When the Federal Reserve meets and changes rates we all have questions: What does it mean to me? Is my credit card company going to sock me with another rate increase? Bankrate is here to help. We’ve looked at five categories — mortgages, home equity loans, auto loans, credit cards and certificates of deposit — to determine if the Fed’s moves made you a winner or a loser. Here’s a look at credit cards:

 Winner: Credit card debtor
In a surprise move, the Federal Open Market Committee reduced the federal funds target rate. It cut the target rate by 75 basis points, which brings the federal funds rate down from 4.25 percent to 3.5 percent. This reduction will trigger the prime, which is usually 3 percentage points higher, to drop from 7.25 percent to 6.5 percent.
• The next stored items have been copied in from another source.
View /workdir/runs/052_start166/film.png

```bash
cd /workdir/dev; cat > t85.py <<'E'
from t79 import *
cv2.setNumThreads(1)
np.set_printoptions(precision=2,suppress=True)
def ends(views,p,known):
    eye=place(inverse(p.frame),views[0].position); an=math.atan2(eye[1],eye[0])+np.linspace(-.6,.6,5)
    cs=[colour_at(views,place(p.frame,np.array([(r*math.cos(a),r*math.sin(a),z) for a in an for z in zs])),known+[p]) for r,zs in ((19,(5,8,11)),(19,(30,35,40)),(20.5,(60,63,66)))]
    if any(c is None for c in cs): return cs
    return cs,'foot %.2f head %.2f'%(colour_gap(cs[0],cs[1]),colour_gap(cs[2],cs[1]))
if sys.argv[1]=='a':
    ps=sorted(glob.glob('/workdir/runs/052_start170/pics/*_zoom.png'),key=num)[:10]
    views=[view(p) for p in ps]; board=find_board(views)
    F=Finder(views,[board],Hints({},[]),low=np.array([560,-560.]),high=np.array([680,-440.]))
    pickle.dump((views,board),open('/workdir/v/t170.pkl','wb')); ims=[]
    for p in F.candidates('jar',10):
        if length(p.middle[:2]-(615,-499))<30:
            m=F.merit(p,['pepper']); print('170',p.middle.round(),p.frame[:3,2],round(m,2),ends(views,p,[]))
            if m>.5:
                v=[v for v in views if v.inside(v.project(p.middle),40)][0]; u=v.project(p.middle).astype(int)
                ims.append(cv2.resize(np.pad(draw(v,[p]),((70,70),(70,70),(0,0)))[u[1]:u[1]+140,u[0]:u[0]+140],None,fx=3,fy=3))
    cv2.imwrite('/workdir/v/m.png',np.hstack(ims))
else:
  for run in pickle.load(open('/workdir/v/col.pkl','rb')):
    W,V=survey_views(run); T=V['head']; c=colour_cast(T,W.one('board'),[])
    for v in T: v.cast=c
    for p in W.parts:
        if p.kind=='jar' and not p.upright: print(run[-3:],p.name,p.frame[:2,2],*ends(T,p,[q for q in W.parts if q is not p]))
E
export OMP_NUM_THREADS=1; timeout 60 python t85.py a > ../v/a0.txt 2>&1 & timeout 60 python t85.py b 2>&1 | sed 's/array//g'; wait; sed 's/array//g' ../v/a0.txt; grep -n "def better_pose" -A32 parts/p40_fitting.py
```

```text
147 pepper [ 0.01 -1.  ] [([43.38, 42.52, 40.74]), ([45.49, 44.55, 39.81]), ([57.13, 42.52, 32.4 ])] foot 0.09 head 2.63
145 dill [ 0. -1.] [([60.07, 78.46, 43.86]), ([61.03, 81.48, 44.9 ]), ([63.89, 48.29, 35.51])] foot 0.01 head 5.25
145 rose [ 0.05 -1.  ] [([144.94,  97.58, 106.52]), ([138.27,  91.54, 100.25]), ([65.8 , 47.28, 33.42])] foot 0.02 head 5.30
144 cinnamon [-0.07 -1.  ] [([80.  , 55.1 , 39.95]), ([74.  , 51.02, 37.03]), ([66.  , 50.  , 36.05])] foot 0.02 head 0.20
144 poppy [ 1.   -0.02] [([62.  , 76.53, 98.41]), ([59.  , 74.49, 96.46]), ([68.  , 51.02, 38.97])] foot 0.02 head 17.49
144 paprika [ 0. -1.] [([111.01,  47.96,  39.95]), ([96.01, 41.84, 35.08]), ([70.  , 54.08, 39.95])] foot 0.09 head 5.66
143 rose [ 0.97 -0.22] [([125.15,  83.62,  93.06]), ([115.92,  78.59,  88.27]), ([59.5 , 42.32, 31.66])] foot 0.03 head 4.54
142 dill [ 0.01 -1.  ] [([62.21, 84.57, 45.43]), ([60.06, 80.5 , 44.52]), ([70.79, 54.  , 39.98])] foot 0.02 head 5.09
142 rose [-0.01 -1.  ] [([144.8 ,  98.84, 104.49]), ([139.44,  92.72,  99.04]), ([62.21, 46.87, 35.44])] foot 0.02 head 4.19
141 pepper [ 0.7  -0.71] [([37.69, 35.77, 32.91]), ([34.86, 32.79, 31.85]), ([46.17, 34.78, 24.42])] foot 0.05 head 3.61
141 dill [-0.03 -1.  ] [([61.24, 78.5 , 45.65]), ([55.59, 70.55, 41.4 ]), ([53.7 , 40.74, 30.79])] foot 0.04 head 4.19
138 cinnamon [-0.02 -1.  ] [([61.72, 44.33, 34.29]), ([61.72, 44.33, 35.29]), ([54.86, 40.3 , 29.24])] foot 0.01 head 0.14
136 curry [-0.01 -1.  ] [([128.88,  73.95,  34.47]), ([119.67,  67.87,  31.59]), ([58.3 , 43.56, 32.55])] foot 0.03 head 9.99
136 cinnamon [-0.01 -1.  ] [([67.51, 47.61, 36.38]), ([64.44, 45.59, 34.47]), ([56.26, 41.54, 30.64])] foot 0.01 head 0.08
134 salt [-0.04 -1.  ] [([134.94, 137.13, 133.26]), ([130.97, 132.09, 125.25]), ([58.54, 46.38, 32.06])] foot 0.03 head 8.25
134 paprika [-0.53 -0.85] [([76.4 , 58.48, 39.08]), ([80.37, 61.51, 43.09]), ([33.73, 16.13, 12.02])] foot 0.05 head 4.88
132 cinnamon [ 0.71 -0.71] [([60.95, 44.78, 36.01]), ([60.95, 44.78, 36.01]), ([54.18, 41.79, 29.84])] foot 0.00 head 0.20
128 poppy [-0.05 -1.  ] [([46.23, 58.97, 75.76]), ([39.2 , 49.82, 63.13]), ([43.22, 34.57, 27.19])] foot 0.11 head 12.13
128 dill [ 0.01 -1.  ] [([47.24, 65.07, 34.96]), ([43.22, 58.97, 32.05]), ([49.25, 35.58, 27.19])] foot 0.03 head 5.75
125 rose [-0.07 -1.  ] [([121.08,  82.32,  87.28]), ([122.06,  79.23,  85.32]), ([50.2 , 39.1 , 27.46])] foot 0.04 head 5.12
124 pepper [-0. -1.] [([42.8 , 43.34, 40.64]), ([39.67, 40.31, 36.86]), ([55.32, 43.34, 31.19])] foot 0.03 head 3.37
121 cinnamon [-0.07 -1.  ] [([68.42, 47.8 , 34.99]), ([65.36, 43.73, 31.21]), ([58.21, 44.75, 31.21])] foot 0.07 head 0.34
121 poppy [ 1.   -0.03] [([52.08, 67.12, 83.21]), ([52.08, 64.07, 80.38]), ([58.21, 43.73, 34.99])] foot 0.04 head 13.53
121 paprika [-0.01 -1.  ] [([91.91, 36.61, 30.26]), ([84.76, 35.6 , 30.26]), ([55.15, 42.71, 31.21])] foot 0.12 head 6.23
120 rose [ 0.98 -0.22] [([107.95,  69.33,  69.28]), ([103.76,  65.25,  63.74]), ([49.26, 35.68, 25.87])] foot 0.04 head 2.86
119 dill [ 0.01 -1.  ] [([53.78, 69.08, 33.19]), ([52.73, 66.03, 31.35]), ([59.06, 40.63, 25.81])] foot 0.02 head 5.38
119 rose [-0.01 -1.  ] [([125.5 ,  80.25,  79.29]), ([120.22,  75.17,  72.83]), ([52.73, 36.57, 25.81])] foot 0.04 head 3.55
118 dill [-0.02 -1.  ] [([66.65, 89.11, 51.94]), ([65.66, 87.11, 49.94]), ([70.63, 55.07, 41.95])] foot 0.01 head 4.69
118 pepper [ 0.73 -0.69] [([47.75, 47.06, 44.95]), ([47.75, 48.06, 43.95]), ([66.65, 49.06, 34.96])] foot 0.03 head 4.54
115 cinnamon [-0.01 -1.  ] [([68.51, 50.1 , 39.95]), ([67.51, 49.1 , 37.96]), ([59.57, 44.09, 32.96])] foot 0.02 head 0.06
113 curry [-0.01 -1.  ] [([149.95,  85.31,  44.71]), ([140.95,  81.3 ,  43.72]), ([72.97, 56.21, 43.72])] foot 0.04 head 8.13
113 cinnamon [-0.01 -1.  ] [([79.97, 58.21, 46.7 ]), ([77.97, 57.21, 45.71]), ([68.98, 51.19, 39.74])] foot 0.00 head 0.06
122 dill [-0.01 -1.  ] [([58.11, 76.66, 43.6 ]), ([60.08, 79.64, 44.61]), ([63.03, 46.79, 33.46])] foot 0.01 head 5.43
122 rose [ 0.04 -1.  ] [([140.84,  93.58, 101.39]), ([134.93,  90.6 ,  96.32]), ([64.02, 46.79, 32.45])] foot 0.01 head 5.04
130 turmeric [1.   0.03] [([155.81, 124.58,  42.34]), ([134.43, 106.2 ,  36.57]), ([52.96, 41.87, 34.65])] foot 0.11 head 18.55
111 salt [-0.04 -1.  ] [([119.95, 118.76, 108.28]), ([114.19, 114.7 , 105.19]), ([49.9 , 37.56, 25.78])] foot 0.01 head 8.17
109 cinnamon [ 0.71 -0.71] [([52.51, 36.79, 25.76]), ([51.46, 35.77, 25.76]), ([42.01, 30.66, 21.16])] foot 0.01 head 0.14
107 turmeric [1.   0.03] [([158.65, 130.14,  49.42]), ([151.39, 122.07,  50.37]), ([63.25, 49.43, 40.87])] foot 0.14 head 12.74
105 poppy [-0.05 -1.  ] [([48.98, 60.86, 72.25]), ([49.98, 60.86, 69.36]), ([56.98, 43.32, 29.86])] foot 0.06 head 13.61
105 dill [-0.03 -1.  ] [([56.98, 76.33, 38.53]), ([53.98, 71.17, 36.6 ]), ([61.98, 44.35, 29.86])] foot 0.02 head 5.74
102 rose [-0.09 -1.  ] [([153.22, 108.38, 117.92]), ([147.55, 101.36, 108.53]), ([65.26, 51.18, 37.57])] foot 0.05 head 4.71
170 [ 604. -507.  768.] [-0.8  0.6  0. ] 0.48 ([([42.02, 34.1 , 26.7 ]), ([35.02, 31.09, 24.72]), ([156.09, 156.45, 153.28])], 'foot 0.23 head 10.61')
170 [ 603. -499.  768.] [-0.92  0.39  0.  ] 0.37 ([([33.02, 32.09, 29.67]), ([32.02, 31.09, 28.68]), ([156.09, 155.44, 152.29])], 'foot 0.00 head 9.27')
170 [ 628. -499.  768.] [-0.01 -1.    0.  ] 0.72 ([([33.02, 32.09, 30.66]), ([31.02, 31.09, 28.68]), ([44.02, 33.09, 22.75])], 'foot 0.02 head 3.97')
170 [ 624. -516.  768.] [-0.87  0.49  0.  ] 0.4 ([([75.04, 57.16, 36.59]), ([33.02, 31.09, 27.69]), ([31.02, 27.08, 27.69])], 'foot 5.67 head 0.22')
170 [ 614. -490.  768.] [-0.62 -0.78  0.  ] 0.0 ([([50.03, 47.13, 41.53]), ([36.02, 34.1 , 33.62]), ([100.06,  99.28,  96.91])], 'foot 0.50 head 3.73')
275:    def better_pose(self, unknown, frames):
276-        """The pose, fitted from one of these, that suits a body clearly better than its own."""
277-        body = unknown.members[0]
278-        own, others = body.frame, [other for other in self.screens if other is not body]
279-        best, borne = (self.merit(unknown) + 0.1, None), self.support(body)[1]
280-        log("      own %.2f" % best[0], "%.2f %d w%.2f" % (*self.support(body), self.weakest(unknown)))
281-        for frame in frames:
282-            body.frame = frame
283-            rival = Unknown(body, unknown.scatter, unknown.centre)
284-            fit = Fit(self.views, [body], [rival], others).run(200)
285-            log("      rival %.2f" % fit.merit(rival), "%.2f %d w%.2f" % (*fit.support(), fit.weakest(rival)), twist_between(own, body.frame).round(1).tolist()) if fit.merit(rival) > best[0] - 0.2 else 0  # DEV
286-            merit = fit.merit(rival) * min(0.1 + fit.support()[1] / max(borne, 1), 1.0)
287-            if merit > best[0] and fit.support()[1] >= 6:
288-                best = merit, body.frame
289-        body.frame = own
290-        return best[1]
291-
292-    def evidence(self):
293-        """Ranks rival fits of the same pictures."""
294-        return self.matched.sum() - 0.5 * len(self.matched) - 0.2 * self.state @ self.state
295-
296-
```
Because most variable-rate credit cards are based on the prime rate, consumers with variable-rate cards may see their APRs decline. Cardholders may see some rate relief in their February payments, says Tony Plath, associate professor of finance at the University of North Carolina.

Plath says fixed-rate cardholders are not likely to see their APRs dip as a result of the FOMC’s actions.

Another professor argues that credit cardholders may not see their rates decline because the banks have tightened their credit standards.

“The banks have suffered large increases in defaults, there have been large increases in foreclosures in the mortgage market and bank lending is more carefully scrutinized now by both the regulators and the banks themselves,” says Harold A. Black, the James F. Smith Jr. Professor of Financial Institutions at the University of Tennessee, Knoxville.

“I actually think that even though under typical times the Fed lowering those short-term rates would eventually start to bring down credit card rates, it may not be as pronounced in this market simply because of what’s going on as far as credit standards are concerned.”

 Take action
Regardless of whether this rate cut translates to a lower monthly payment for you, a credit card issuer can change your interest rate at any time, with 15 days advance written notice. Reduce your balances as much as possible or pay them off and you’ll save more money than you would with a rate cut.